As a journalist I can see the problems – long lists of names are never the most riveting reading. But in principle, he is absolutely right. A design for a play can make as much - or even more - impact as its starring performance or its directorial intent. Summer and Smoke, which Scutt designed at the Almeida, is clearly (from the reviews, because I haven't seen it yet) a production that owes its overall impact to a great symphonic interaction between the cast, led by Patsy Ferran, the director Rebecca Frecknall, and the entire creative team.
When I look back on productions, I often think of the set quicker than the actors
It is undoubtedly true that design has a huge effect. When I look back on certain productions, I quite often think of the set quicker than the actors. For example, it was Es Devlin's design that made The Nether a play I will always remember. More recently Bunny Christie's newspaper office mountain that dominated Ink gave the play its very particular flavour. And I love a hyper-realistic set; the sight of a fully-stocked bookshelf can make my heart leap with joy. One of the most brilliant things about Devlin's set for Girls and Boys, by Dennis Kelly, starring Carey Mulligan, was the way it so perfectly blended the abstract and the real.
I've been thinking a lot about design, as it happens, as I have trudged around the country watching Macbeths and feeling rather unhappy at the results. I know in my own mind that one of the reasons I found the National Theatre's production so difficult to warm to was that I had an almost visceral reaction to the ugliness of Rae Smith's design. It may have been integral to the post-apocalyptic mood, but it set my teeth on edge.
You often see a play or a musical before you start to hear it
Then I had an odd thing with Fly Davis. On Saturday I went to see Caroline, or Change at Hampstead Theatre and was blown away by the design: simple yet so imaginative. I thought, I love this woman. On Tuesday, I went to see Macbeth, where her design is absolutely integral to Polly Findlay's concept of the play and had very mixed feelings.

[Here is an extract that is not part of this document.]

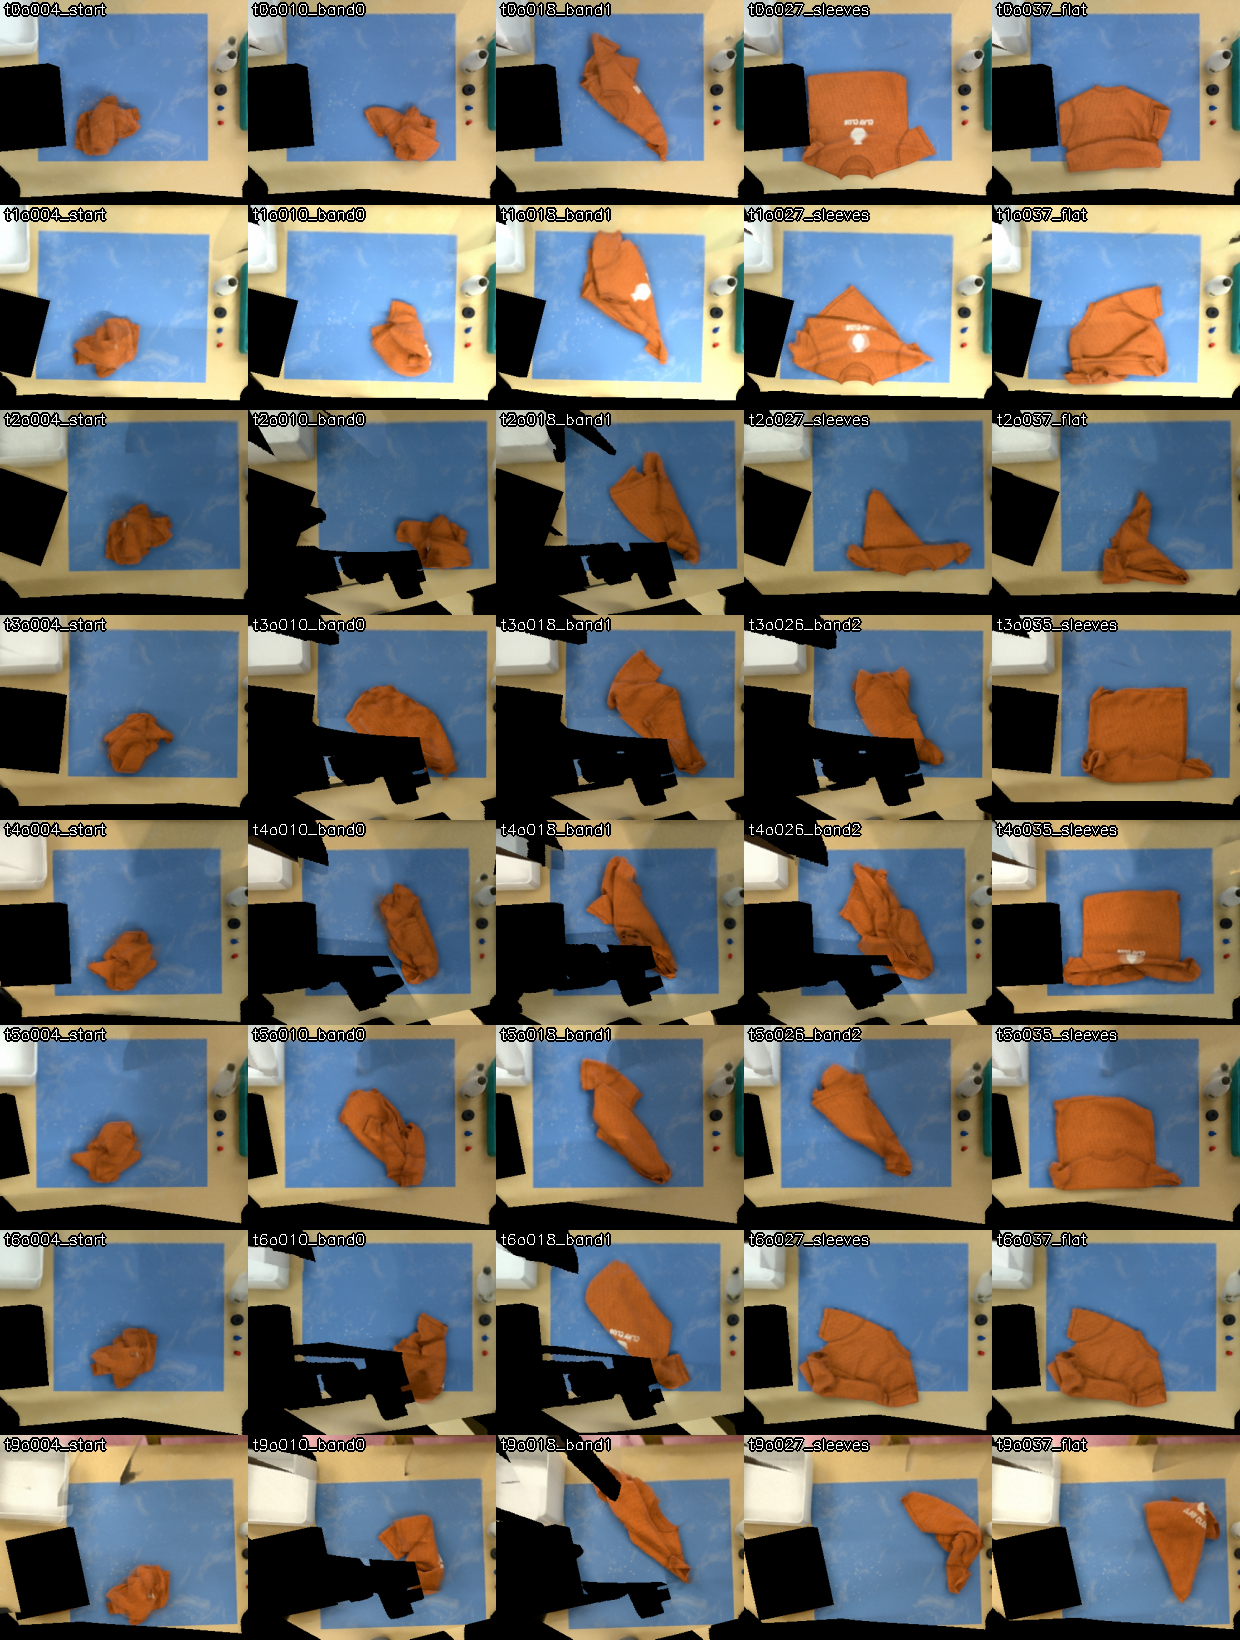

I was impressed by the way that the combination of carpet and hard edges mimicked the play's unsettling combination of the private and the public. On the other hand, someone's decision to put a water cooler stage left irritated me by its crass symbolism.
What I really appreciated, though, was that there was in the programme, a little bit by Davis on her approach and her early sketches. It made me think about the design in a much more detailed and informed way.
So yes, Tom Scutt, you are absolutely right. Design is critical and we should all acknowledge it much more – in programme notes and in credits. How a thing looks intimately affects how the audiences feel about it; you often see a play or a musical before you start to hear it. The men and women who create the stage worlds which we experience deserve their full share of the applause. And, come to that, the brickbats.